Father of thirteen-year-old cancer survivor responds to Rachel Maddow

Father of thirteen-year-old cancer survivor responds to Rachel Maddow March 10, 2025

Some news is tragic no matter your politics, such as Friday’s announcement that Gene Hackman died from heart disease and Alzheimer’s a week after his wife died of a respiratory illness linked to rodents. But some news make headlines precisely because of politics, such as the comments of MSNBC’s Nicolle Wallace and Rachel Maddow following President Trump’s speech to Congress last week. Both focused on DJ Daniel, a thirteen-year-old brain cancer survivor who has always dreamed of being a police officer. During the speech, the president said to him, “I am asking our new Secret Service director, Sean Curran, to officially make you an agent of the United States Secret Service.”

After the speech, Wallace said, “I hope he has a long life as a law enforcement officer,” but added that she hopes he “never has to defend the United States Capitol against Donald Trump’s supporters.” Maddow called Daniel’s inclusion in Mr. Trump’s speech “disgusting,” accusing the president of making a “spectacle” of the boy’s illness while claiming that DOGE cuts have “cut off funding for ongoing research into pediatric cancer.”

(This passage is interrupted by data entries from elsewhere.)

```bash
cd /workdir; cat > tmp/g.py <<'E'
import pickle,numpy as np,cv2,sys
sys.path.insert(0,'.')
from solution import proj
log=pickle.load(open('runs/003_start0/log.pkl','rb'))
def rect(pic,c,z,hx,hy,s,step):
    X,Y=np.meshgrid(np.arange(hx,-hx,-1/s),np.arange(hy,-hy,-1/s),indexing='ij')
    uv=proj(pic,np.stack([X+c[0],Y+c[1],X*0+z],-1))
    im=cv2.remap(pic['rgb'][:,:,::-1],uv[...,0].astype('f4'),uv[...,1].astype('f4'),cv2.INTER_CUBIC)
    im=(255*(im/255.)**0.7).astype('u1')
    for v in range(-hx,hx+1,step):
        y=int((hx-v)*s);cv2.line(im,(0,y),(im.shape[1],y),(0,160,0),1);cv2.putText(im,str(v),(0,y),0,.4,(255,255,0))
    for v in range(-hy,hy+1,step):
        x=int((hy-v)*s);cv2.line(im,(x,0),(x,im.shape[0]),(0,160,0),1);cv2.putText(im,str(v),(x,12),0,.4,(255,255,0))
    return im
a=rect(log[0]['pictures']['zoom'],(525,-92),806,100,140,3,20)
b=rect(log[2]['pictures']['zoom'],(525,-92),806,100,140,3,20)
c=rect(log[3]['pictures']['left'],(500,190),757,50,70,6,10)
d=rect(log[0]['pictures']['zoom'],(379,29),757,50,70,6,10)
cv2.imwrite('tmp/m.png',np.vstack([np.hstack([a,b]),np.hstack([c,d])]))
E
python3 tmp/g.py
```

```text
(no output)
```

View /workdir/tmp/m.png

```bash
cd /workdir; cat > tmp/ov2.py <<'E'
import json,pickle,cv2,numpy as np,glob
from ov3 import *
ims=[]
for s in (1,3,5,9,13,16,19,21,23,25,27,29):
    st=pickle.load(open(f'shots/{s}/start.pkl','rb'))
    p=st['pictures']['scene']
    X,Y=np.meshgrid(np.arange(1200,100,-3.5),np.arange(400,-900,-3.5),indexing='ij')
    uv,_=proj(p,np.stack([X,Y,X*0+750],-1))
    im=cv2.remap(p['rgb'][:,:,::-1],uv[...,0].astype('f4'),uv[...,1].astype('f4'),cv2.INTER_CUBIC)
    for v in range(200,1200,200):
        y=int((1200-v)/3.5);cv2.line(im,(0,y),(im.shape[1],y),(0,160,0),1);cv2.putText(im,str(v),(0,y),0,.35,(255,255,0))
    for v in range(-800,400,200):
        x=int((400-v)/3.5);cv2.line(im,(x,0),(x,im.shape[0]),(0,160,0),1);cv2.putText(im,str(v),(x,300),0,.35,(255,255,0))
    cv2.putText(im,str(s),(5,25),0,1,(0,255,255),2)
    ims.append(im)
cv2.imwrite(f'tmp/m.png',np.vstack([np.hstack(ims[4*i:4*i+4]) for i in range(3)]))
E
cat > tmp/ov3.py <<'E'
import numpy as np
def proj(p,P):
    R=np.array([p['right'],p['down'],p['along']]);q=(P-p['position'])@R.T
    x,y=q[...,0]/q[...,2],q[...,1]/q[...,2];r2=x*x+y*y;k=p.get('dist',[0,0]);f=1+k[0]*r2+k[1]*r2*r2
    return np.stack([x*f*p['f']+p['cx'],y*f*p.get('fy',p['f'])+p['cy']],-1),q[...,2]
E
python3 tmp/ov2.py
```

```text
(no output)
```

White House Press Secretary Karoline Leavitt called their responses “sad and frankly pathetic.” And DJ’s father said Maddow “needs to shut her mouth if she has nothing nice to say.” He added, “This lady didn’t even serve time in the military. I was on the USS Kitty Hawk. She does not need to put her bad energy on us.”

Why we need “two strong and healthy parties”

The first time I traveled in Europe, I was surprised to discover the monolithic nature of the various cultures I experienced. Most of these countries have a history dating back millennia. Over the centuries, many have self-selected into particular demographics, languages, and societies.

When people came from these various countries to the New World, however, they created a nation of colonies that became states, many with widely different cultures. The Founders’ solution was to make a governmental system that recognized and gave agency to these various constituents.

As Yuval Levin shows in his brilliant book, American Covenant: How the Constitution Unified Our Nation—and Could Again, the checks and balances built into our governance are a feature, not a bug. Our leaders are elected by districts and regions with very specific social features. Then they work together to represent these constituencies while serving the common good. Our president is the only leader elected by the entire nation; everyone else represents America’s broad diversity in hopes of fulfilling our national motto, E Pluribus Unum, “out of many, one.”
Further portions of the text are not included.